Scientists analysing the Scottish salmon farming industry calculate that an extra six million tonnes of seafood would be available annually if wild caught fish is diverted away from aquaculture feed.

Farming fish is often billed as a way to relieve pressure on wild stocks, but caged-reared species such as Atlantic salmon rely for feed on fish oil and meal made from millions of tonnes of wild-caught fish.

The new study published in the research journal PLOS Sustainability and Transformation says that limiting salmon farming to using feed made from fish by-products could result in 3.7 million tonnes of fish being left in the sea.

Global annual seafood production could increase by 6.1 (six point one) million tonnes by avoiding use of nutritious wild-caught fish, the team of scientists from Cambridge, Lancaster and Liverpool universities and environmental NGO Feedback Global, state.
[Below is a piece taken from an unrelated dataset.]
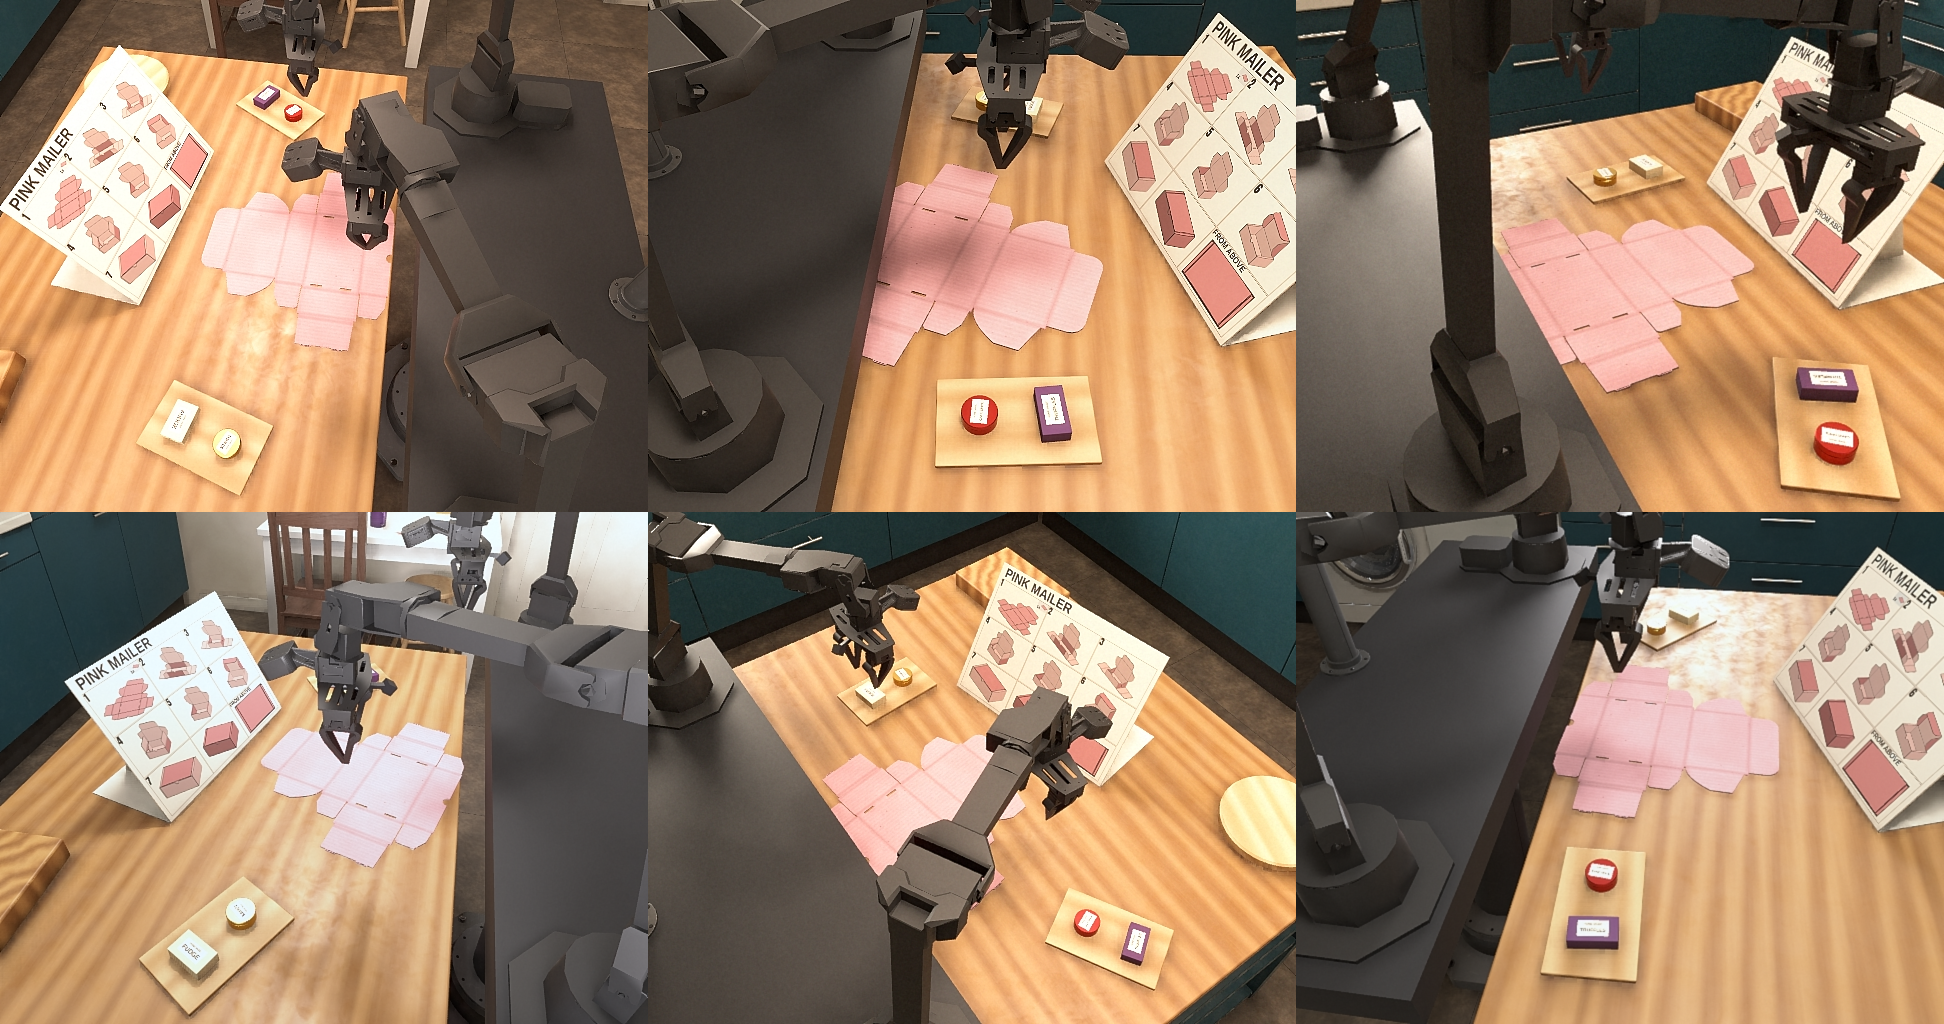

The team collected data on fish nutrient content, fishmeal and fish oil composition, and salmon production, and examined the transfer of micronutrients from feed to fish in Scotland's farmed salmon industry.

The scientists say that results showed that over half of the essential dietary minerals and fatty acids available in wild fish are lost when these fish are fed to farmed salmon.

The team developed alternative production scenarios where salmon were only produced using fish by-products, and then added more wild-caught fish, mussels or carp for human consumption.

All alternative production scenarios produced more seafood that was more nutritious than salmon, and left 66-82% of feed fish in the sea.

The researchers then collected global salmon, fishmeal and oil production data to apply their alternative scenarios at a global scale.

One scenario shows that farming more carp and less salmon, using only feed from fish by-products, could leave 3.7 million tonnes of wild fish in the sea while producing 39% more seafood overall, according to their calculations.

“Fish and seafood provide a vital and valuable micronutrient-rich food source to people worldwide, and we must make sure we are using this resource efficiently,” the study leader, Dr David Willer of Cambridge University, said.

“ Eating more wild fish and using alternative feeds in salmon farms can achieve this,” he said.

The authors acknowledge that not enough is known about the source and species composition of fishmeal, but there are positive signs that use of plant-based feeds is growing.

Dr James Robinson of Lancaster University said more data on the volumes and species used for fishmeal and fish oil was required, as “this can show where salmon farming places additional pressure on fish stocks”.

Dr Karen Luyckx of the Feedback ngo said that “until the salmon industry kicks its wild-caught fish oil and fishmeal habit, chefs and retailers should help citizens switch away from unsustainable salmon by offering ultra-nutritious mussels and small oily fish instead.”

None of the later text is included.